Tim Kawakami of the San Jose Mercury News: "Don Nelson didn't drag it out. He didn't ask for more money, that I know of. I do believe that he asked the Warriors to officially designate Keith Smart his future successor, but the Warriors' front office wasn't going to do that and Don knew it. So, a few weeks after hinting to me that he'd made up his mind but saying he had to tell the team first, Don told Lowell that he made up his mind to come back a few weeks ago. Really, I think Don's mind was made up in the final weeks of last season when he was getting some criticism -- by me! -- and he decided he didn't want to end his career on a down note."
Sid Hartman of the Minneapolis Star Tribune: "The Lynx are off to a great start, at 4-0 the lone undefeated team in the WNBA. Though several other NBA owners have given up on their WNBA investments, Timberwolves owner Glen Taylor continues to support his, saying: 'It's a league that we're supporting ... and it's something that I believe in. I think it's right for Minnesota but it's not necessarily a big financial success. So, I'm doing it because I think it gives great inspiration to the young women and the fans in Minnesota to see these women play.'"
Ira Winderman of the South Florida Sun-Sentinel: "Meet Kansas State power forward Michael Beasley, a unique combination of scoring, rebounding, quickness, athleticism and, well, talent for trouble. Think of it as the best of Derrick Coleman mixed with the worst of Bart Simpson. 'I'm still a kid,' he says. 'I'm learning day by day.' From a basketball standpoint, that's frightening, considering he averaged 26.2 points and a nation-high 12.4 rebounds this past season, as a freshman. From a personal standpoint, that's comforting, considering the pandemonium he has left in his wake."

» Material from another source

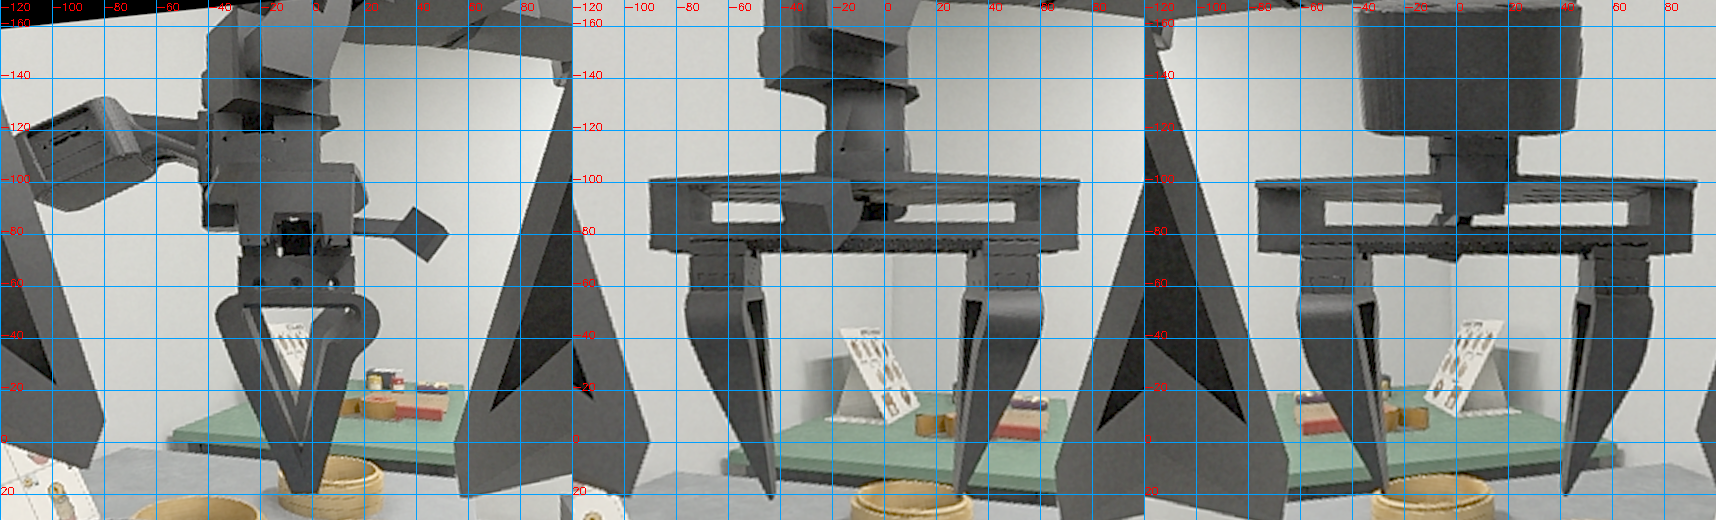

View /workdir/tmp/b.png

Ronald Tillery of the Memphis Commercial Appeal: "Joey Dorsey is intent on improving beyond the Bo Outlaw/Ben Wallace comparisons. He actually wants to be more like 'best friend' Rudy Gay, who also hails from Baltimore and is an emerging star with the Grizzlies. Just emerging from a rough environment to become successful in basketball would put Dorsey in the same class as Gay, who convinced Dorsey to share his agent, Lance Young. Coming out of Douglass High, not many expected Dorsey to keep playing. People refer to his neighborhood as 'Iraq,' with cameras on many street corners, trying to capture drug-related activity. Dorsey was expected to be the first guy from Douglass to be kicked off a college team. 'I've proven them wrong,' Dorsey said."